Current oil prices cannot support uptick in offshore rig demand, Danish driller says

Danish offshore drilling contractor Maersk Drilling saw its first quarter 2017 results negatively affected by the overcapacity in the rig market. The company said the current oil prices are well below what is needed to support growth in offshore rig demand.

The company’s revenue fell to $344 million, from $654 million a year ago. Profit was $48 million, a drop from $222 million a year ago. Maersk Drilling has said the result was impacted by a significant number of rigs being idle but positively impacted by higher operational uptime, cost savings and lower depreciation due to the impairments in Q4 2016.

The driller said its rigs delivered a high operational performance across the fleet with an average operational uptime of 100% (96% in 1Q 2016) for the jack-up rigs and 97% (98% in 1Q 2016) for the floating rigs.

At the end of Q1 2017, Maersk Drilling’s forward contract coverage was 57% for 2017, 46% for 2018 and 25% for 2019. Maersk has described its backlog as one of the strongest in the industry. The total revenue backlog by the end of Q1 amounted to $3.4bn ($4.7bn).

Maersk Drilling said the Brent crude prices at around $50 are well below levels required to support sustained increase in offshore rig demand.


Too many rigs out there


The company does not expect to see significant improvements in offshore rig demand until the market reaches a stable oil price above $60 per barrel or until offshore drilling cost levels adjust to a lower oil price, it said on Thursday.

Maersk said there were too many offshore rigs available in the market. Approximately 135 floaters and 225 jack-up rigs have been stacked, while the newbuild order book still comprises approximately 40 floaters and 90 jack-up rigs scheduled for delivery, the vast majority of which do not have contracts, Maersk Drilling said.

“Whilst the market has seen some scrapping in the older floaters fleet, the level of scrapping amongst jack-ups has been marginal. With the excess supply, the market outlook for offshore drilling remains challenged despite increasing tendering activity, as the day rates currently being tendered are typically close to or below operating cost,” the Copenhagen-based firm added.

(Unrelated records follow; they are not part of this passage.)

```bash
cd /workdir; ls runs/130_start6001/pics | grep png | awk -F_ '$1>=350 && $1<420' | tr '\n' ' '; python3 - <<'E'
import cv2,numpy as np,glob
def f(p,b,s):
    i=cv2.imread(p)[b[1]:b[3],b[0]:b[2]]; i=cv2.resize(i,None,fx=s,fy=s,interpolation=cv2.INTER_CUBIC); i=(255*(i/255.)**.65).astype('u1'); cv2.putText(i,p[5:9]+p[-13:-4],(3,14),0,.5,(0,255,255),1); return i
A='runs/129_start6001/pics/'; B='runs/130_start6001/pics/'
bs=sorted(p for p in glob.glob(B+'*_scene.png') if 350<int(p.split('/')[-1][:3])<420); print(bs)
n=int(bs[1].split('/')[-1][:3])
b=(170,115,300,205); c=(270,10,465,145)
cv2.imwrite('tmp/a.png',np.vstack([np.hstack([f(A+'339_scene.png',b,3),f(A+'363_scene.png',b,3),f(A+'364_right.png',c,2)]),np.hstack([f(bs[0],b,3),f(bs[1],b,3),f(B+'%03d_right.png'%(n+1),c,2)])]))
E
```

“Furthermore, the contracts are short in length, leading to idle periods between contracts and higher operating costs for mobilisation, start-up and ramp-down. In the near-term, rig utilisation and day-rates could continue to trend downward, requiring a reduction in the rig supply before recovery. During Q1 2017, there are signs that utilisation for jack-up rigs will begin to pick up as first half of 2017 progresses, with the floater rig market expected to be 6-12 months behind in recovery.”

“This view of reaching or approaching the bottom of the market has led to several M&A transactions for rigs during the first quarter, as companies including new entrants look to take advantage of distressed players and reduced asset prices, however, this does not help resolve the oversupply issues for the industry and only increases the number of competitors.”

Stacking case-by-case


At the end of Q1, Maersk Drilling was preparing the Mærsk Developer and Maersk Resolute rigs for contracts in Q2. Further, eight rigs were idled and off contract. As the market outlook for the offshore drilling industry remains highly uncertain, Maersk Drilling continues to evaluate stacking on a case-by-case basis, the company said.

“Ahead of rigs becoming idle, Maersk Drilling assesses the most attractive stacking conditions and locations for the rigs in balanced consideration of commercial opportunities, maintenance plans and costs as well as portfolio considerations. So far, this strategy has resulted in all idle rigs currently being warm-stacked,” it sad.

To remind, earlier this year Maersk managed to secure a contract for Maersk Developer semi-submersible rig, which had been stacked for almost a year.

The contract covers the drilling of the Siluro-1 Exploration Prospect well, estimated to have a duration of 42 days. The estimated contract value is $12 million, including mobilization and demobilization.